Fond though I may be of Freaky Friday, when you get down into the soul of my live action Disney love, this is always going to be ahead for me. I tend to prefer the more obscure, as we’ll get into again when we start discussing Hayley Mills. The Disney Channel actually played Freaky Friday more often, as I recall, but my sisters and I would go out of our way to watch this one when we could. It’s one of the first movies I bought on DVD, and it may be one of the first Amazon purchases I ever made.
Jodie Foster is Casey Brown, an LA street kid growing up delinquent in the system. One day, she’s basically sold to a man named Harry Bundage (Leo McKern). She bears a resemblance to the long-lost Honourable Margaret, 4th Marchioness of St. Edmund. The girl was abducted by her father following a nasty divorce a decade earlier. The father is dead, killed in a car accident. The girl has never been found. Harry believes he can bring Casey in as the missing Margaret and use her to find the hidden treasure of pirate—really probably privateer—captain Joshua St. Edmund. His cousin, Grimsworthy (Vivian Pickles), had been a domestic at the family estate of Candleshoe and found what she believed to be the first clue that would lead them to the treasure.
Using a combination of Harry and Grimsworthy’s tutelage and her own cleverness, Casey convinces Lady St. Edmund (Helen Hayes in her final film role), the lost girl’s grandmother, that she is the real Margaret. She settles in to find the treasure. Casey knows little about upper class British poverty, but that’s what Lady St. Edmund lives in. Most of the house’s treasures have been sold off to pay land taxes. The only servant is the butler, Priory (David Niven). What’s more, Lady St. Edmund, in her loneliness—her daughter has also died—has taken in a cluster of children from the local orphanage. It’s clear that Lady St. Edmund is close to losing the house altogether.

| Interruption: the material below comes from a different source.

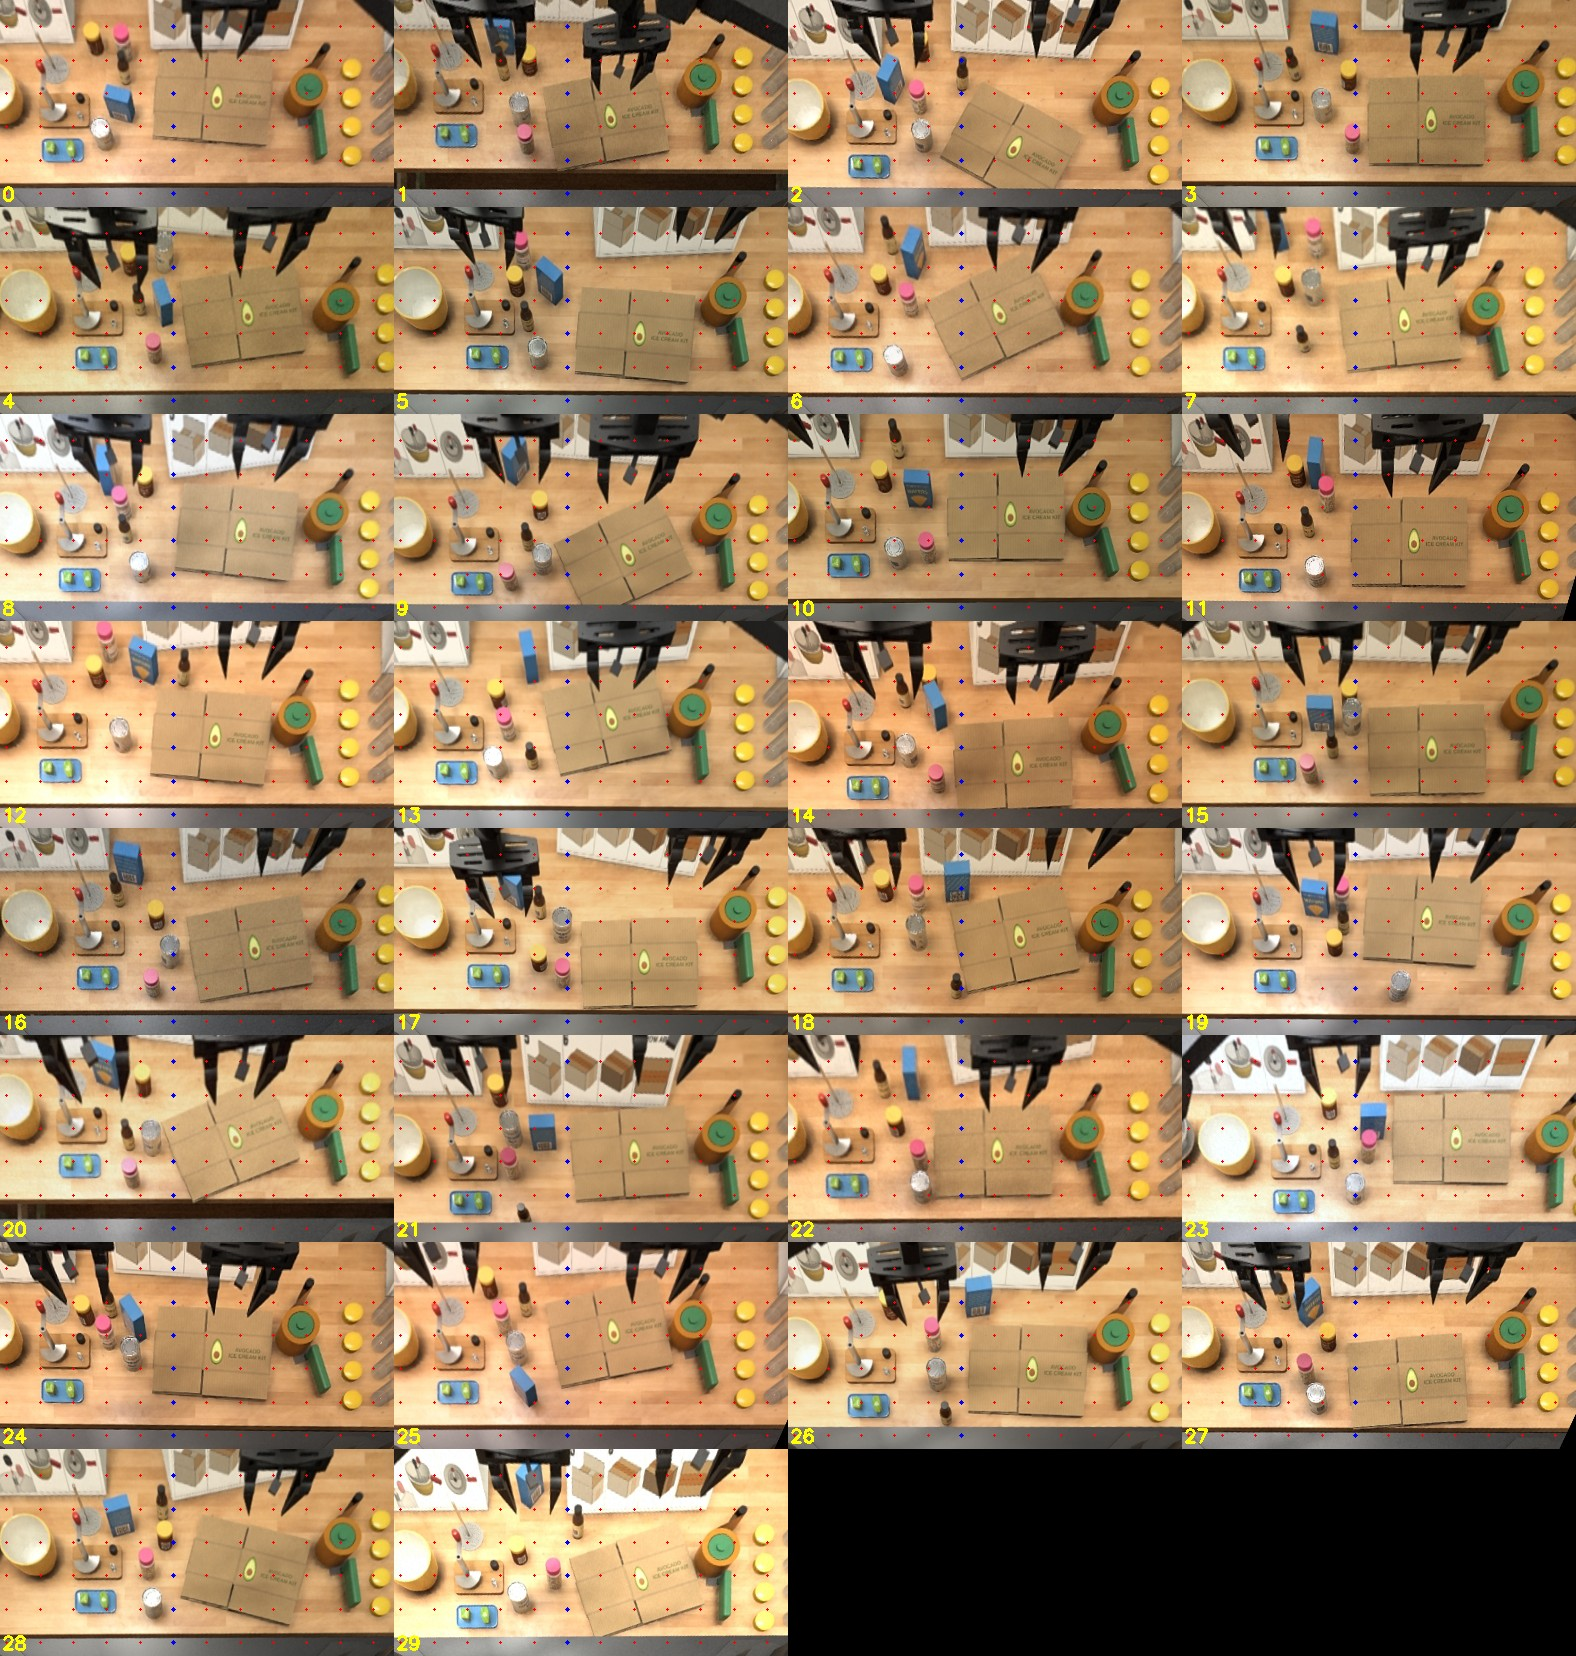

What follows is basically a war for Casey’s inherent nature. She’s a good person who has learned to think of herself first and often always, because she’s been shuffled from one foster home to another in care of caregivers who only really want her for the check. She’s willing to go along with Harry’s plan because he’s going to cut her in for a percentage. However, she genuinely likes Lady St. Edmund, Priory, and the children, and she doesn’t much like the possible future they have ahead of them if they lose Candleshoe.
The question that is never fully answered is whether or not Casey is really Margaret. It’s made very clear that she might be. She’s the right age. She’s got the right scar and birthmark. She has no memory of England or her life before foster care, but given she would have been four at the time, and might have sustained a head injury in the crash if she was in the crash, there’s no reason to expect her to remember. Her food tastes have changed, but it’s been ten years spent in the US. The allergy, I don’t know about. But any way you look at it, it’s a possibility. These days, it would be very simple to run a DNA test, but did they even know young Margaret’s blood type?
This isn’t quite a classic heist movie, given that most of the plot involves patient solving of clues and developing of human emotions. It does, on the other hand, have an exciting and entertaining climax that involves the intelligence of pretty much the entire major cast. At least the good guys. And a train chase, and who can beat a train chase? I’ve convinced several people to see the movie based on that sequence alone.
The fact is, this is one of the examples I use to point out that Disney movies aren’t as saccharine as all that a lot of the time. After all, Casey really doesn’t believe she has anyone who loves her, doesn’t believe she ever has. She knows nothing about her family. She never has. And she’s clearly not gotten the best care the system has to offer, given her foster parents are willing to sell her without knowing why. She’s forcibly bathed and given a fancy dress, and this is a Jodie Foster not long off Taxi Driver, if you think about it. Casey is street smart enough to know about the possibilities, even if the target audience isn’t necessarily.
Yes, there’s something of a happy ending. Of course there is. And she learns to get along with the British foster kids, because of course she does. Still, the ending doesn’t quite overcome the fact that Casey has long been deeply unhappy. Lady St. Edmund lost her only child years before and will never entirely be sure if she’s gotten her only grandchild back. (I find myself wondering what the eventual inheritance battle might have looked like; is Casey entitled to be Lady St. Edmund?) And, yes, there’s still just Priory. Unless they can come up with another source of income, no pirate treasure will ever be good enough to fully save Candleshoe. This is the background that isn’t spoken.
That’s because everyone is too busy focusing on Priory’s quick-change makeup and the joy that is fourteen-year-old Jodie Foster and so forth. As well they should. It’s not that Freaky Friday, which wrapped shooting three weeks before this started, is a bad movie. It’s that this one is so, so good, and not enough people watch it.